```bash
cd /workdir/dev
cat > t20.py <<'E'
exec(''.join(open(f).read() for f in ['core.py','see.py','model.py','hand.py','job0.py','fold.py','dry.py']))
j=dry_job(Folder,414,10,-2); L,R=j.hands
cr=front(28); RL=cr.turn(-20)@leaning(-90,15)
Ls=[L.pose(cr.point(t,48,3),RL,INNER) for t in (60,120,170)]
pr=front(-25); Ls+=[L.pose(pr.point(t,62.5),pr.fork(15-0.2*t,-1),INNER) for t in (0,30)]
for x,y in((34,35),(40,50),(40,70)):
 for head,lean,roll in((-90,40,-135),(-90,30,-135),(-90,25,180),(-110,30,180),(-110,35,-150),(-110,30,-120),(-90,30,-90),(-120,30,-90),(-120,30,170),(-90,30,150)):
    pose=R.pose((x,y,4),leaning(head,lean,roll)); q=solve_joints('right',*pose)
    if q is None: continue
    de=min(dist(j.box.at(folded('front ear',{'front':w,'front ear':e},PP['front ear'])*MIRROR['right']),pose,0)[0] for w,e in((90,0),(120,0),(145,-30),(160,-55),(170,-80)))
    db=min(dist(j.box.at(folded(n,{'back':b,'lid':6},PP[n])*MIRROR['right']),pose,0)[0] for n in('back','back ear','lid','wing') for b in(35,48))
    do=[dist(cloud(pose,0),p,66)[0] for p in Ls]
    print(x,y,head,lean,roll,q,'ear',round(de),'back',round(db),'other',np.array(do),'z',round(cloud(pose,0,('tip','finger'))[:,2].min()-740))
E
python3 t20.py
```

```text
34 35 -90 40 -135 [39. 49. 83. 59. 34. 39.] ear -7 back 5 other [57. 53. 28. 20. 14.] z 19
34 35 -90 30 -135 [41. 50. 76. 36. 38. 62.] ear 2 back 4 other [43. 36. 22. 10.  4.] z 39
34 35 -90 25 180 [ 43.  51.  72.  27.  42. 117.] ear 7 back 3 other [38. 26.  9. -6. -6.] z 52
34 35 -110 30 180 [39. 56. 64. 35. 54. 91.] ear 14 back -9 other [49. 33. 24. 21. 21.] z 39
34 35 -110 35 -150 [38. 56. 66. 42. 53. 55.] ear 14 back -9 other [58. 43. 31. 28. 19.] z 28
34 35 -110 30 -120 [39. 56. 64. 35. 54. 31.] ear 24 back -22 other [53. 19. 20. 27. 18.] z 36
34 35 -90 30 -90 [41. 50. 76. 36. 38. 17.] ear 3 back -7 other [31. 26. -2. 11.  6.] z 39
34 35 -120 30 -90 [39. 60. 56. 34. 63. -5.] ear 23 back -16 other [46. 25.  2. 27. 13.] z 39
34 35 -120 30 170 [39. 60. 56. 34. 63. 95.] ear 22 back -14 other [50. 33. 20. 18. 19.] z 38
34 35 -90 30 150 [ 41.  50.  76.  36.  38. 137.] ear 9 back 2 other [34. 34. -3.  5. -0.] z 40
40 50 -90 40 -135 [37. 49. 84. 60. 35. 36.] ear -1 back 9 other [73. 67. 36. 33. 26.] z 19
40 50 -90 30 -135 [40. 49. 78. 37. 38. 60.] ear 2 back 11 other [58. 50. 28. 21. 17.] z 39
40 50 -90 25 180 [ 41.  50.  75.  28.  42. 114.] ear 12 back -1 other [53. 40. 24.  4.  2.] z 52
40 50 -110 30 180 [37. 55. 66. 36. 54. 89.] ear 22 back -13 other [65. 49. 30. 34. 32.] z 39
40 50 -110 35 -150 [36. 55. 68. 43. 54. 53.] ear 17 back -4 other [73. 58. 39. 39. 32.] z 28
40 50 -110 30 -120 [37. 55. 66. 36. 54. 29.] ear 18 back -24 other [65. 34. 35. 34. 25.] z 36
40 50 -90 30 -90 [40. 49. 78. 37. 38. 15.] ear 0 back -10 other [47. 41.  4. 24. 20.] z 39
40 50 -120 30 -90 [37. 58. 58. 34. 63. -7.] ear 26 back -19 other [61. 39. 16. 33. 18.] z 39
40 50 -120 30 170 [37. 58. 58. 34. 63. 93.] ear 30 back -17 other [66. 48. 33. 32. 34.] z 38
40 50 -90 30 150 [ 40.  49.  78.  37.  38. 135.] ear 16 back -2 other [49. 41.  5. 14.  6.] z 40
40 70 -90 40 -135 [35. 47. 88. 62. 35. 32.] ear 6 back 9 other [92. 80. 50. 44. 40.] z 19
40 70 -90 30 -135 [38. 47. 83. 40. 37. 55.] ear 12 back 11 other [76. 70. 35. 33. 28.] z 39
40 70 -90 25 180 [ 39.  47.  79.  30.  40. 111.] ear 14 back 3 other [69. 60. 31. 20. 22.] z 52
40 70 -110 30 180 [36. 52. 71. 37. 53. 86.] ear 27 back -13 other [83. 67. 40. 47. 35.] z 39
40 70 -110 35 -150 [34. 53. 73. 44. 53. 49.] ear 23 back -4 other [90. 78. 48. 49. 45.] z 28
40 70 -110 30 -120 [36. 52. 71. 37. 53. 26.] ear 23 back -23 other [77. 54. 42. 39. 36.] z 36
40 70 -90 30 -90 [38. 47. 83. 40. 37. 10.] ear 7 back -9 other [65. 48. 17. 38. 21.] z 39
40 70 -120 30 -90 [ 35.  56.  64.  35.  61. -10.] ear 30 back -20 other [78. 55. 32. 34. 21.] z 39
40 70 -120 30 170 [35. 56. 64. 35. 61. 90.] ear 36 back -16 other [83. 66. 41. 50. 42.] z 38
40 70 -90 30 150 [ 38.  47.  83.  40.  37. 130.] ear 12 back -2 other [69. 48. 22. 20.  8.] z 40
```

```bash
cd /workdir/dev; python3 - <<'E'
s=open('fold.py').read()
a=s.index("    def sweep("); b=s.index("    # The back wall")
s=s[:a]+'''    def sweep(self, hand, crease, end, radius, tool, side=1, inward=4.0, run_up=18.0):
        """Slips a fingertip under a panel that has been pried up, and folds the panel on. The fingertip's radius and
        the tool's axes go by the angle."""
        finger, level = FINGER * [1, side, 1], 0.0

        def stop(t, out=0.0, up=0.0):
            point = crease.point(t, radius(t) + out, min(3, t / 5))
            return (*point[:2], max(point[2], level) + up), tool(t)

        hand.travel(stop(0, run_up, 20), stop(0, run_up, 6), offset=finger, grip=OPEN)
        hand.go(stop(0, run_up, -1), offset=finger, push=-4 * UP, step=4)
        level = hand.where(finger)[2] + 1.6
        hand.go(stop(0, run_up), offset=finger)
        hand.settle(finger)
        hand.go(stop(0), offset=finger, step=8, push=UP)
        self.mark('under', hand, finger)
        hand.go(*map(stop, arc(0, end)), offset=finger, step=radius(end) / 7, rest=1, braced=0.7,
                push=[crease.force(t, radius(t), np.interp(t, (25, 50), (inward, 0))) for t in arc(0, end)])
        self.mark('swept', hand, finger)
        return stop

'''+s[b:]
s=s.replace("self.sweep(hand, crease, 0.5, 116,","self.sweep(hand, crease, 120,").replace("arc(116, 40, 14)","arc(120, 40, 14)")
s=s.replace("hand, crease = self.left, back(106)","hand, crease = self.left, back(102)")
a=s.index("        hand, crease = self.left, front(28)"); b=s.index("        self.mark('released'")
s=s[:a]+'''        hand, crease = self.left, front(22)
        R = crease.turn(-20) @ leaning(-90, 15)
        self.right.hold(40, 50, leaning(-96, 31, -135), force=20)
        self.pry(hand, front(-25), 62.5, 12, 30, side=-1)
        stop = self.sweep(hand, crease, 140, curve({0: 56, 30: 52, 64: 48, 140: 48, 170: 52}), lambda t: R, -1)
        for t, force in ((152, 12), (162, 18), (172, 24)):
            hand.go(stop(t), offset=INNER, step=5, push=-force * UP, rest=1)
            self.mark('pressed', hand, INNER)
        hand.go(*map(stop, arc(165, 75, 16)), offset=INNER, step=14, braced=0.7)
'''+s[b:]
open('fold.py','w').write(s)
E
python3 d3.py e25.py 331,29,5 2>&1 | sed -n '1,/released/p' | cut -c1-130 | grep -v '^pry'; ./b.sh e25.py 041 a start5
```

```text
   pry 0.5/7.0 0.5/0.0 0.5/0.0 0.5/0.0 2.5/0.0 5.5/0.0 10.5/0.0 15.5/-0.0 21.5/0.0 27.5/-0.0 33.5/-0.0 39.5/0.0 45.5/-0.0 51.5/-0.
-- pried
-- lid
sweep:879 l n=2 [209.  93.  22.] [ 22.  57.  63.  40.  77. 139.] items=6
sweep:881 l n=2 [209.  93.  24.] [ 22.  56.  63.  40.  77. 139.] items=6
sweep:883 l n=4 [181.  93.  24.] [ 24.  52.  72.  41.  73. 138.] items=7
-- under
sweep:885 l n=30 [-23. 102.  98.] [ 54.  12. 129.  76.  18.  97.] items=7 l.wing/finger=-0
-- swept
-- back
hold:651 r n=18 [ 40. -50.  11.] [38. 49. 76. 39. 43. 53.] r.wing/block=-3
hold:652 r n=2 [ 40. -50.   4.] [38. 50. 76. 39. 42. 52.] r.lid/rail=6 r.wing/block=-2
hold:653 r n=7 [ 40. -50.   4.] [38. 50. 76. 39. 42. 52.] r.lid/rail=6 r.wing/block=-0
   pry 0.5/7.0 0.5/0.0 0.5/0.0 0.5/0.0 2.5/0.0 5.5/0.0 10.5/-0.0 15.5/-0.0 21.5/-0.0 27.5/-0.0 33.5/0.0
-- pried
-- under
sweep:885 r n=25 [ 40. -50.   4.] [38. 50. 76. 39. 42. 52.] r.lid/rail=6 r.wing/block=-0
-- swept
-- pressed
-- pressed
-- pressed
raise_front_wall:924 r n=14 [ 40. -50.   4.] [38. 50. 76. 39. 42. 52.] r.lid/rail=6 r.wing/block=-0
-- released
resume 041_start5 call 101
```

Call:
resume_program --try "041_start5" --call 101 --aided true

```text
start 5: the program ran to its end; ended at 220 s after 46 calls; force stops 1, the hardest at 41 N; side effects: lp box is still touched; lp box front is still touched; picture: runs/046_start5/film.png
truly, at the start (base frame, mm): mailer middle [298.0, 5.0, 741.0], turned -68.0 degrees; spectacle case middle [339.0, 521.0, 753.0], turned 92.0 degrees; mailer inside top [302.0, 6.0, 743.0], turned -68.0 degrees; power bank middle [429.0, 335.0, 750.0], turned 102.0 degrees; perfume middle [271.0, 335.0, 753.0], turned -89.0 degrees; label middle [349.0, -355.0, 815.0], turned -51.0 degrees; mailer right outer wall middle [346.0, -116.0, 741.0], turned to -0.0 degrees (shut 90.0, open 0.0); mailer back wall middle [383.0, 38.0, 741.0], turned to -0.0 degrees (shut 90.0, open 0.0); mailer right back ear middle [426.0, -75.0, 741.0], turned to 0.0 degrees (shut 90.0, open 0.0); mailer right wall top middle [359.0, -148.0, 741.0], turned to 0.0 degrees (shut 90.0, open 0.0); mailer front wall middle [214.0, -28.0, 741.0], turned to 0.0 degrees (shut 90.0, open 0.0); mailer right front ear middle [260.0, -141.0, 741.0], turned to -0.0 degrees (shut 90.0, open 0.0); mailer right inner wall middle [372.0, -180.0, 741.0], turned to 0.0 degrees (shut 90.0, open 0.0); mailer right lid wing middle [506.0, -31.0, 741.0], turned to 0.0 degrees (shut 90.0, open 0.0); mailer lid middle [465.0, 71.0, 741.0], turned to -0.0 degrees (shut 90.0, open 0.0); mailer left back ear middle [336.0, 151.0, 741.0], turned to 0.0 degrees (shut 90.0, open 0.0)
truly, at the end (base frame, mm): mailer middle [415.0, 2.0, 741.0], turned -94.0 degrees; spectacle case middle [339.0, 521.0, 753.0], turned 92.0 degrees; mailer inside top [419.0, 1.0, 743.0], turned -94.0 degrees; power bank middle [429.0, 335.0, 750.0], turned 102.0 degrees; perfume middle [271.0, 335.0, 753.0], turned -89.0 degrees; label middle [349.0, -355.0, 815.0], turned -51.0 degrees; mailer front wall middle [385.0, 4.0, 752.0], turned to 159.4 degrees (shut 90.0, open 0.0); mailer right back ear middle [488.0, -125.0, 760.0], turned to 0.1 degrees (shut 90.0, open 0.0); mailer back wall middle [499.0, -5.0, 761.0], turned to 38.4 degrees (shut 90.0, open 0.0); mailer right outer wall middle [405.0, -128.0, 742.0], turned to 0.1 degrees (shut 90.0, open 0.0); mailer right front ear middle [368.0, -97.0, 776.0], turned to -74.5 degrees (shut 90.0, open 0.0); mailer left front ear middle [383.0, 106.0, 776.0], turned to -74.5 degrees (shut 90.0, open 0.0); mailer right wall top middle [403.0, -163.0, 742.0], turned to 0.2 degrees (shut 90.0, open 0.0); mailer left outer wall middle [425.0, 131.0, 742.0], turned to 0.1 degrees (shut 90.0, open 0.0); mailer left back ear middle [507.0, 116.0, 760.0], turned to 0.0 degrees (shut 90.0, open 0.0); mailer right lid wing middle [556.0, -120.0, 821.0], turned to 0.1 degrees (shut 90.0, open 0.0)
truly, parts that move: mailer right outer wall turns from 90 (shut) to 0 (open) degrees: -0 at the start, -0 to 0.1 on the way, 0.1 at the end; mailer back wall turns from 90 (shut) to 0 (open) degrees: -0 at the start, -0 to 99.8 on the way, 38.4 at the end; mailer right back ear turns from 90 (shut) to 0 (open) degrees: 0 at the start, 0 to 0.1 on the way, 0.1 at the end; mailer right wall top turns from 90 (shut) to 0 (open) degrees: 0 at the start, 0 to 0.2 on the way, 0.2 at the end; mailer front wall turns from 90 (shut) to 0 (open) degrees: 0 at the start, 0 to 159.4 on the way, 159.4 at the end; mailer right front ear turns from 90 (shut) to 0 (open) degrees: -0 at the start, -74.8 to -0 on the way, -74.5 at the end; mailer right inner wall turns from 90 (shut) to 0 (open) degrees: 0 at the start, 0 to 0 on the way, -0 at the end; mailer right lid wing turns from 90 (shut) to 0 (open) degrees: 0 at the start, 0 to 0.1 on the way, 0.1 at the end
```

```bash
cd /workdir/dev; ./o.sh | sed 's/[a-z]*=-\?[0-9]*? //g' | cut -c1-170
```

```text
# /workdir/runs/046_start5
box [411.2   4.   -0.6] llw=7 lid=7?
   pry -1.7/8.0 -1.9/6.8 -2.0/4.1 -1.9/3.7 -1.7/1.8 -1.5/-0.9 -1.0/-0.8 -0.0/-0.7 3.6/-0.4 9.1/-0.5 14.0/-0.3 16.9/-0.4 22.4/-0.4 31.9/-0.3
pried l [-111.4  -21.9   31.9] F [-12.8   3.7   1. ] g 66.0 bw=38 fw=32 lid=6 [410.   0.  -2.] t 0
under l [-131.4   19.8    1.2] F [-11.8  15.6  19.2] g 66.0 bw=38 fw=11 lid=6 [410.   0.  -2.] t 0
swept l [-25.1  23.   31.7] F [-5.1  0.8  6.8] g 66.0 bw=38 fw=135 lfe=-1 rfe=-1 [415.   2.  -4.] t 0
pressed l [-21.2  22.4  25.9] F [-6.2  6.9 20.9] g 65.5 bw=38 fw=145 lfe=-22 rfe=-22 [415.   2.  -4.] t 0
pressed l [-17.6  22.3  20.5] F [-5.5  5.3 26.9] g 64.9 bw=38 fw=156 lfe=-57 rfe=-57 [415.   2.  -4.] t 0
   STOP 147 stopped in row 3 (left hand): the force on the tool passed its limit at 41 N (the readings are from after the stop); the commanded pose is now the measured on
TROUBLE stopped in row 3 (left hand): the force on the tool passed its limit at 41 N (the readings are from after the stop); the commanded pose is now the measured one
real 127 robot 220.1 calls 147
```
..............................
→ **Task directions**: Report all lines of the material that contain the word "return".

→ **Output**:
            return (*point[:2], max(point[2], level) + up), tool(t)
        return stop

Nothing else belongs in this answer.